= HIV set point =

Medical terminology

The HIV set point is the viral load or number of virions in the blood of a person infected with HIV. HIV infections are broken down into three stages: acute infection, asymptomatic infection, and AIDS. The acute infection stage refers to the first weeks after infection, where the majority of infected individuals display severe flu-like symptoms such as fever, myalgia, sore throat, swollen lymph nodes, arthralgia, fatigue, headache, and sometimes rash. At this stage, viral loads reach high levels and the number of CD4 helper T cells in the blood begins to drop. At this point, seroconversion, the development of antibodies, occurs and the CD4 T cell counts begin to recover as the immune system attempts to fight the virus, marking the HIV set point. The higher the viral load at the set point, the faster the virus will progress to AIDS; the lower the viral load at the set point, the longer the patient will remain in clinical latency, the next stage of the infection.

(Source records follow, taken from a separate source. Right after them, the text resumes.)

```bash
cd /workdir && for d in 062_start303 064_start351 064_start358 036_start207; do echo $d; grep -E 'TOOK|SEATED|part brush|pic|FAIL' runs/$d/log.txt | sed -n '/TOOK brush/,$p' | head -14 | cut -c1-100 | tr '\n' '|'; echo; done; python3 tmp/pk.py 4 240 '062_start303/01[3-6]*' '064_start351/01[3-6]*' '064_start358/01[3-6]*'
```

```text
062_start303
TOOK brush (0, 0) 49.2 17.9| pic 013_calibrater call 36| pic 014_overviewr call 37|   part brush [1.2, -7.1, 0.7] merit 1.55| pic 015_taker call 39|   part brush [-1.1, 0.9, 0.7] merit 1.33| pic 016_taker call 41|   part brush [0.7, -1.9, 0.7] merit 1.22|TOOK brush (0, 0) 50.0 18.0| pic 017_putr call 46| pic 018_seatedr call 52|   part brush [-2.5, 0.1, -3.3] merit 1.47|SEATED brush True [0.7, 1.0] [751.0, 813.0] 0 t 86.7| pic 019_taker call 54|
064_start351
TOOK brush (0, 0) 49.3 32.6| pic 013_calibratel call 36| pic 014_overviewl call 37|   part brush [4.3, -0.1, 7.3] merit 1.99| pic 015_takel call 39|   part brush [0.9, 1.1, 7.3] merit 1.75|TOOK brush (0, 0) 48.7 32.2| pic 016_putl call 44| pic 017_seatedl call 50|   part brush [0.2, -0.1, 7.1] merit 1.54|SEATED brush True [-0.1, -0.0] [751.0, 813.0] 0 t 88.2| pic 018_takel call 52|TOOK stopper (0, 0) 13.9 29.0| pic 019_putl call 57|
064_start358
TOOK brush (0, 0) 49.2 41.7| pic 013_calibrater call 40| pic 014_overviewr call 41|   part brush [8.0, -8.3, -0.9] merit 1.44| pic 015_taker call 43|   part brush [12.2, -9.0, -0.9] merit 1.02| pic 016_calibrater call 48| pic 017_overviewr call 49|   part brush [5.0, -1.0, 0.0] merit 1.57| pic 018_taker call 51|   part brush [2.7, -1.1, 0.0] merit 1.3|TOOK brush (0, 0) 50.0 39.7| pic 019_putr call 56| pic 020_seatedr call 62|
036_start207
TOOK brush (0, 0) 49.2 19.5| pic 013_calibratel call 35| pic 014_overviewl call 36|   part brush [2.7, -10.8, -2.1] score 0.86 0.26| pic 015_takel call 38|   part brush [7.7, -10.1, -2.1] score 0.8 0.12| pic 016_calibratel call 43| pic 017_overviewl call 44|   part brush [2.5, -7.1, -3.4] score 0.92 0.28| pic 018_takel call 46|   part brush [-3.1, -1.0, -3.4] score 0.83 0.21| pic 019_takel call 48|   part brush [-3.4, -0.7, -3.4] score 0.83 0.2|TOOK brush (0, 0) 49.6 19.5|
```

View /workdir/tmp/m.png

The asymptomatic or clinical latency phase is marked by slow replication of the HIV virus, followed by steady depletion of CD4 T cells with little to no symptoms. For individuals that are rapid progressors, this phase can be short lived, with an average of 2-3 years. Long-term progressors (LTNPS) can remain stable in this stage for over a decade. An uninfected person has 500-1500 CD4 T cells/μL of blood. When this count lowers to less than 500 CD4 T cells/μL, opportunistic infections can occur where the immune system is no longer able to fight pathogens it would have easily cleared in an unimpaired state.

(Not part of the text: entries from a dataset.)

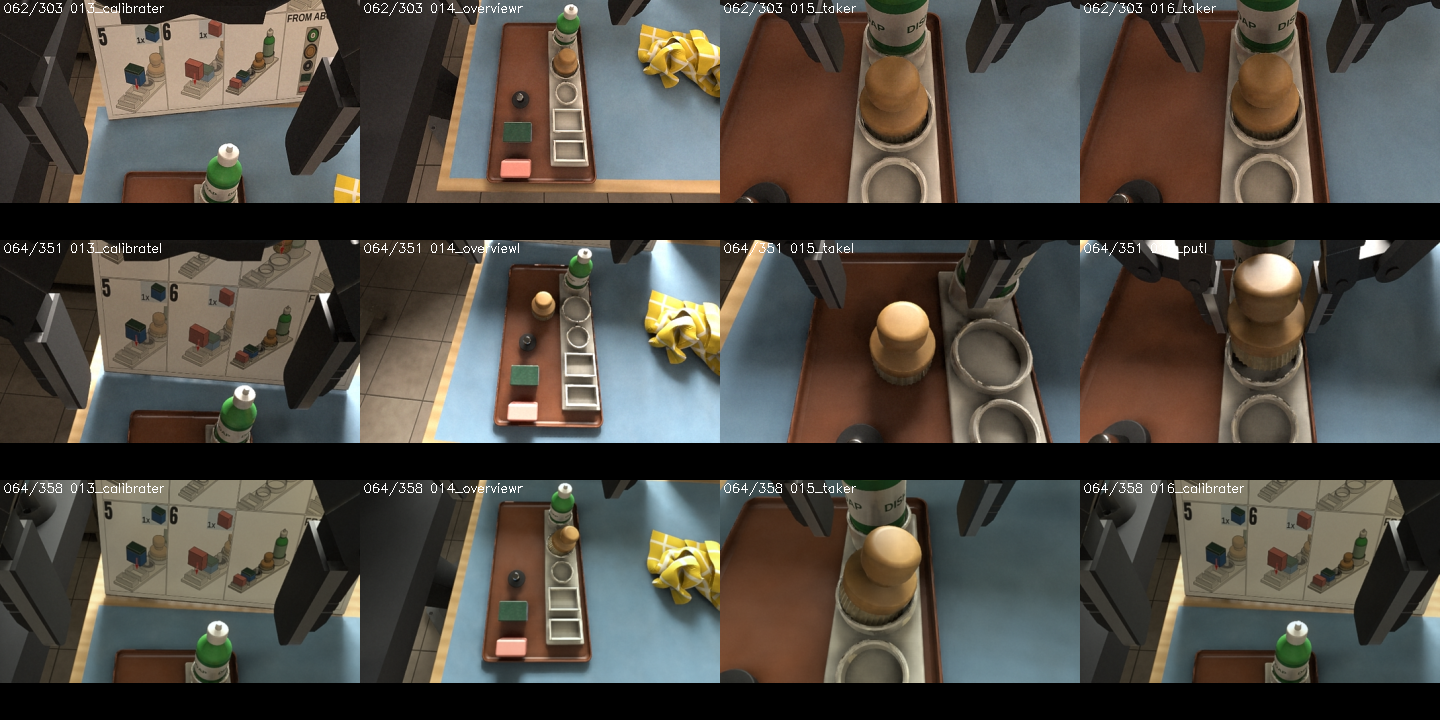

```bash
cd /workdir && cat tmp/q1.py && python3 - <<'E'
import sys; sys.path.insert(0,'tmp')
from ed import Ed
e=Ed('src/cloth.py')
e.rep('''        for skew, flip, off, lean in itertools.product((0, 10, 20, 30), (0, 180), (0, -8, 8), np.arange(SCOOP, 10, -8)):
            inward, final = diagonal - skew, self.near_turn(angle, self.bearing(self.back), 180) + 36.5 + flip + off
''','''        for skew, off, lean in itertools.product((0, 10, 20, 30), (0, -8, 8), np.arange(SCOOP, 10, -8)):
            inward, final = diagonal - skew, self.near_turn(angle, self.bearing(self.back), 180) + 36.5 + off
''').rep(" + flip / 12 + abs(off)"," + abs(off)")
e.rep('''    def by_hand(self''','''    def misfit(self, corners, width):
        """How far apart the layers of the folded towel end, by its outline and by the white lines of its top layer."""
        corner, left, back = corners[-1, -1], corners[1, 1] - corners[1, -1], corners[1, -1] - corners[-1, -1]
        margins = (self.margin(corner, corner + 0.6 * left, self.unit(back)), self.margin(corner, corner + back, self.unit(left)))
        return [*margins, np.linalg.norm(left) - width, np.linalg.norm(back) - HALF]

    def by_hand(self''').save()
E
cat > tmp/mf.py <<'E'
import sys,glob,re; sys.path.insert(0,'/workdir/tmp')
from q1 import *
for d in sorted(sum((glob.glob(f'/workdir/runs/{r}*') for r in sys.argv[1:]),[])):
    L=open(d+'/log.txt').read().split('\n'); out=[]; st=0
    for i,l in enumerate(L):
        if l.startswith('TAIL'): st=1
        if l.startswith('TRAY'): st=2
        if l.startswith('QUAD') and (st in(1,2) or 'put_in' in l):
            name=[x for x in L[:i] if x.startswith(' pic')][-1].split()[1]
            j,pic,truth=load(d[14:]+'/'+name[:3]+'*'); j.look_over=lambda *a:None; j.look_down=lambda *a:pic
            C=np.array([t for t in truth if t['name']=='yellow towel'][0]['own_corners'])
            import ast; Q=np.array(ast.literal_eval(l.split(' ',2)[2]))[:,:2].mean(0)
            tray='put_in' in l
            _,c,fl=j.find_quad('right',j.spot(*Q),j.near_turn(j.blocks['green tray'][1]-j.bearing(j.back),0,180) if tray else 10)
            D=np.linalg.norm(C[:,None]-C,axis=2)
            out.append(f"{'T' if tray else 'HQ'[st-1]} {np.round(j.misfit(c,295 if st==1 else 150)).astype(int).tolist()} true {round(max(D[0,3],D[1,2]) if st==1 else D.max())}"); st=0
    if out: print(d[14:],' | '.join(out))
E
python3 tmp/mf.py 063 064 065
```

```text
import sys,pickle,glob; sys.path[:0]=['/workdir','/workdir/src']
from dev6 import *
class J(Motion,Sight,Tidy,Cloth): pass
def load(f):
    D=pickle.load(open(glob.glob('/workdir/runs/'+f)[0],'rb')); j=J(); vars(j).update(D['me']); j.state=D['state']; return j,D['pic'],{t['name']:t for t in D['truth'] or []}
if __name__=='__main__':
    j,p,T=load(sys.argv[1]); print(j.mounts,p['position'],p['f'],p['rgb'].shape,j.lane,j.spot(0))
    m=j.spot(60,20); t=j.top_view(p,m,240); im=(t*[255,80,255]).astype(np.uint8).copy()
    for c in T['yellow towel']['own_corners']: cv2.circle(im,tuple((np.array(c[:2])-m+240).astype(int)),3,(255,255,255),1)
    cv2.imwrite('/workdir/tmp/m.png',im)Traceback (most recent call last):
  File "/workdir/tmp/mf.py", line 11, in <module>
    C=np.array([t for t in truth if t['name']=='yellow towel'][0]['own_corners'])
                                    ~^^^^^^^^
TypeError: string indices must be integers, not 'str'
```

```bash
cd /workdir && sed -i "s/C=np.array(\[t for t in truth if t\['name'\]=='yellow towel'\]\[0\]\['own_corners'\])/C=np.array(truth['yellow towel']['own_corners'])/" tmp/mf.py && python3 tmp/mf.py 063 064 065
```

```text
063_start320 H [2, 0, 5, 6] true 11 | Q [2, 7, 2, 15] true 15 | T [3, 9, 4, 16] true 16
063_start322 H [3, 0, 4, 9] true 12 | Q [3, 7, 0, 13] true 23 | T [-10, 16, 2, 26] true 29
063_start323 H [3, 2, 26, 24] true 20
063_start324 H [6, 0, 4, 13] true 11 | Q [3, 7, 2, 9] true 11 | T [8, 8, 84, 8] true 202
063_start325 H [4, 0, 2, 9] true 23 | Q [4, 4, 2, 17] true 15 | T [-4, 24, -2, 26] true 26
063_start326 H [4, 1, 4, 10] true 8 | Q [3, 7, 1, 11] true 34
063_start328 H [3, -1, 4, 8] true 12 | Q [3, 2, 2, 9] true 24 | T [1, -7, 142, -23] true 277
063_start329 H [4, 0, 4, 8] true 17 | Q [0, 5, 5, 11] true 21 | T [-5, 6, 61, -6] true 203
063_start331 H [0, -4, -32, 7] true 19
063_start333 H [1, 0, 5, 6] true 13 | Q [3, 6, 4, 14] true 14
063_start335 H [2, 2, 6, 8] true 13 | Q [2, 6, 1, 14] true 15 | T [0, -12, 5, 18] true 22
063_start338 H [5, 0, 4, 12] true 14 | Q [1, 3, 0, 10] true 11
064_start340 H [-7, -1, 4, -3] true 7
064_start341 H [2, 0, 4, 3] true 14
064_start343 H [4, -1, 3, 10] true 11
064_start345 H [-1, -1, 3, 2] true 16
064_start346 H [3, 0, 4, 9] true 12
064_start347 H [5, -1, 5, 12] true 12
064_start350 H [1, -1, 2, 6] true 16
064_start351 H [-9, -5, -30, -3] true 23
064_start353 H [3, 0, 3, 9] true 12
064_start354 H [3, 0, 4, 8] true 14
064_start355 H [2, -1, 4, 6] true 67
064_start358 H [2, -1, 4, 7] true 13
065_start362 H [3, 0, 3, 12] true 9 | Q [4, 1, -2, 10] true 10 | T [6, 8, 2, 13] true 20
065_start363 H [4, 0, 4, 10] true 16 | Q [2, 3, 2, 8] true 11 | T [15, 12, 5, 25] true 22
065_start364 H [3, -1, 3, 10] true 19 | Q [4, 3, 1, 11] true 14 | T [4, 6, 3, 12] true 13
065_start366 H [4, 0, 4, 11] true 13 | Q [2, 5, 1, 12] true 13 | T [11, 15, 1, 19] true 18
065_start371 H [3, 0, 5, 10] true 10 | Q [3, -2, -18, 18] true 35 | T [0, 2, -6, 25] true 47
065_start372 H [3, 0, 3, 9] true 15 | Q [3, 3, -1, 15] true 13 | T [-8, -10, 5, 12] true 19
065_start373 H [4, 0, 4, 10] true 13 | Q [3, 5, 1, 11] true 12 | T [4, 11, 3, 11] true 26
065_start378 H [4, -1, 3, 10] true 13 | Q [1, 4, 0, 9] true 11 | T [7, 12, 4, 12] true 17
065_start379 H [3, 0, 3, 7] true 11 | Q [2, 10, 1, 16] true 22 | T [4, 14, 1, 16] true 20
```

The infection progresses to AIDS when the count falls below 200 CD4 T cells/μL, at which point opportunistic infections can be lethal. At this stage, an infected person has 2-3 years of life expectancy. The use of antiretroviral therapy (ART) can greatly slow the progression of the virus to AIDS. The set point is not completely fixed and constant, but can be quite dynamic with significant fluctuations.